Si les femmes ont intégré les conseils d'administration des grandes entreprises françaises durant la dernière décennie, les postes de direction leur résistent encore. Au même moment où Christel Heydemann tente de prendre la direction d'Orange.
Au 18 janvier, on ne trouve qu'une seule directrice générale d'un groupe du CAC 40 : Catherine MacGregor, chez Engie depuis le 1er janvier 2021. Le 1er juillet, Estelle Brachlianoff occupera les mêmes fonctions chez Veolia, après sa nomination début janvier 2022. Deux femmes bientôt à la tête d'une entreprise du CAC 40, cela paraît peu mais jamais deux femmes n'ont occupé en même temps la direction opérationnelle d'une entreprise de l'indice phare parisien, excepté pendant l'intérim exercé entre mars et septembre 2021 par Véronique Penchienati-Bosetta chez Danone. L'Américaine Patricia Russo avait été la pionnière, à l'issue de la fusion Alcatel-Lucent en 2006, mais il avait fallu attendre 10 ans de plus pour qu'une deuxième femme suive, Isabelle Kocher, déjà chez Engie. Ilham Kadri est PDG de Solvay depuis mars 2019, soit quelques mois après la rétrogradation de l'entreprise belge hors du CAC 40. La nomination de Christel Heydemann à la tête d'Orange serait «un bon signal de progrès qui répond à une attente de la société», estime la vice-présidente et porte-parole de l'organisation patronale Medef, Dominique Carlac'h, également dirigeante d'une PME.
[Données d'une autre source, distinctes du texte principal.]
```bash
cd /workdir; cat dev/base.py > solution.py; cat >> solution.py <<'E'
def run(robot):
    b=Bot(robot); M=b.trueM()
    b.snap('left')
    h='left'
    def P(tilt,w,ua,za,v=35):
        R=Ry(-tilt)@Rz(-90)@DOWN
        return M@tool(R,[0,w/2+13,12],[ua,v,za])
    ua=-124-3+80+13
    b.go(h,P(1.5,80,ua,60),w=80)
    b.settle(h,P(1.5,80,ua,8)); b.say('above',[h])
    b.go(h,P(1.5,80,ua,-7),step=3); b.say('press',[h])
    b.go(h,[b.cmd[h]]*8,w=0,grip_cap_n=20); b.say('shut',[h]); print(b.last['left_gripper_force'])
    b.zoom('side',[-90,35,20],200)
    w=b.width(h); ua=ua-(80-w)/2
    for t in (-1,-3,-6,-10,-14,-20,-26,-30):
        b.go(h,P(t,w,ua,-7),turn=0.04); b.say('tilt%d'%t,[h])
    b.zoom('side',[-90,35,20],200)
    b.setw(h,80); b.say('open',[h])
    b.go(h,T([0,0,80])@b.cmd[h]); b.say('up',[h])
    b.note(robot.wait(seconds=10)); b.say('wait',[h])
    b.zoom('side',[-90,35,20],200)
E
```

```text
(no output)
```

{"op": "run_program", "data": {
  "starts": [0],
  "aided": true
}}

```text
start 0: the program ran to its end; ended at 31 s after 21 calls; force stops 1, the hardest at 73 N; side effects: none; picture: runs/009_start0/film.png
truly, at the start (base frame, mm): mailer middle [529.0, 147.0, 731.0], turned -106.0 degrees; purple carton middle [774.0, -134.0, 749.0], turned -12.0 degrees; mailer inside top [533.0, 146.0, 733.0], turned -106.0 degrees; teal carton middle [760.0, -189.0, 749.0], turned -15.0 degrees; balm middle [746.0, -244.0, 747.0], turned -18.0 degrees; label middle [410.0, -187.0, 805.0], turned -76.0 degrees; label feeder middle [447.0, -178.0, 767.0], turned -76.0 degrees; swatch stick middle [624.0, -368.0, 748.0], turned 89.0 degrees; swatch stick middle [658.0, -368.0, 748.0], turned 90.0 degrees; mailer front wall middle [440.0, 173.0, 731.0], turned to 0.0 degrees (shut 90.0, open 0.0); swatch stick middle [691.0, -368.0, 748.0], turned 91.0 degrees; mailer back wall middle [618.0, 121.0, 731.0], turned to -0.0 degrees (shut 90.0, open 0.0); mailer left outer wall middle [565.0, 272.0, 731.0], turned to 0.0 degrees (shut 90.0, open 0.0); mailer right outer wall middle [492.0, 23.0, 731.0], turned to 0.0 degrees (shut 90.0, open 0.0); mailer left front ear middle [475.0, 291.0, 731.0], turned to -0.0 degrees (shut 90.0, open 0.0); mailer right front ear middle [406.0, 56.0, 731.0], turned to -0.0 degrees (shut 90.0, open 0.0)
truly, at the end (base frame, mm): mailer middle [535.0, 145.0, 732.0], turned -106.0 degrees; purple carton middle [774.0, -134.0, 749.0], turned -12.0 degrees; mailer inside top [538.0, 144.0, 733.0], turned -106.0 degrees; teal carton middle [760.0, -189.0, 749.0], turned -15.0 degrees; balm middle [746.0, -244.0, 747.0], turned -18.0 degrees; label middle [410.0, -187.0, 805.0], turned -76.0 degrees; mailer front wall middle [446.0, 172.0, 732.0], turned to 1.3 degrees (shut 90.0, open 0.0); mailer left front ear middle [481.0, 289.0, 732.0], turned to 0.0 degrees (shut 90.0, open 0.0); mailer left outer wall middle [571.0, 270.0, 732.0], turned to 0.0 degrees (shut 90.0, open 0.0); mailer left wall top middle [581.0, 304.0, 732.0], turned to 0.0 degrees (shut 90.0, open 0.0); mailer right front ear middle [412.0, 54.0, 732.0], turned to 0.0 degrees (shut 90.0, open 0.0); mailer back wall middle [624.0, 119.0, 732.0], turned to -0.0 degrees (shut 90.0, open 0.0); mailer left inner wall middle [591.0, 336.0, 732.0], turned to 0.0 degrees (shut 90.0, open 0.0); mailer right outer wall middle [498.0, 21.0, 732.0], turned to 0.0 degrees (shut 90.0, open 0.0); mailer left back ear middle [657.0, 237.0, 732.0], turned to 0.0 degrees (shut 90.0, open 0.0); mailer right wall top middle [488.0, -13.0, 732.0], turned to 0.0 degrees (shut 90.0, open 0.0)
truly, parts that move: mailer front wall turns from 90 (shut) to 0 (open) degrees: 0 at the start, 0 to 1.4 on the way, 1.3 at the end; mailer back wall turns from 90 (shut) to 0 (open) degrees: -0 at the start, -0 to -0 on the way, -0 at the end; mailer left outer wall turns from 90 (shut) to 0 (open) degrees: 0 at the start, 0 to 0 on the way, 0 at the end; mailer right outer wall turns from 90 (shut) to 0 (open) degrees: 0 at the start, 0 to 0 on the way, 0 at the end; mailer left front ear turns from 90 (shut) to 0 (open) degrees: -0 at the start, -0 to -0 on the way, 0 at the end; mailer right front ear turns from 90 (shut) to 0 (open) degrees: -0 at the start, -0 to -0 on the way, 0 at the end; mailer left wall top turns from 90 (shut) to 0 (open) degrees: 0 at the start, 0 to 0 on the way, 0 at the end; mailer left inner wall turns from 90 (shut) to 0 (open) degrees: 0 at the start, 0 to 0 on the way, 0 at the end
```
L'indice phare parisien attend encore sa première présidente-directrice générale. Il pourrait ne jamais y en avoir, car les groupes dissocient de plus en plus les deux fonctions. C'est le choix qu'ont fait Véolia et Orange en janvier. Christel Heydemann a reçu le soutien du ministre de l'Economie Bruno Le Maire. «À compétences égales, le ministre souhaite que ce soit une femme», avait-on assuré mi-janvier à Bercy après l'audition des trois candidats. L'Etat est le premier actionnaire d'Orange, avec 20% du capital.
Le plafond de verre du Comex
Les femmes sont de plus en plus présentes dans les organes dirigeants des 120 plus importantes sociétés cotées. Elles occupaient 46% des sièges des conseil d'administration et de surveillance en septembre 2021 selon la plateforme de données dédiées à la gouvernance d'entreprise Ethics and Boards, contre 26,2% en 2013. C'est le taux le plus haut en Europe. En France, la loi Copé-Zimmermann impose depuis 2011 un quota de 40% femmes dans ces conseils. Toutefois, seuls neuf étaient présidés par des femmes en juillet sur l'indice élargi parisien de 120 entreprises en septembre 2021, dont Legrand (Angeles Garcia-Poveda, conseil d'administration) et Michelin (Barbara Dalibard, conseil de surveillance) pour le CAC 40. Elles n'étaient que trois en 2017. Et dans les conseils exécutifs (Comex) et de direction, pas concernés par la loi, les femmes occupent moins d'un siège sur quatre (23,8%) en janvier 2022, contre 12% en 2013, selon Ethics and Boards. La plateforme ne comptait à cette date que 14 femmes à la direction d'un groupe du SBF 120. Avec le vote de la «loi visant à accélérer l'égalité économique et professionnelle» en décembre, les instances dirigeantes des entreprises de plus de 1.000 salariés doivent inclure au moins 30% de femmes d'ici 2027. Ce taux montera à 40% d'ici à 2030.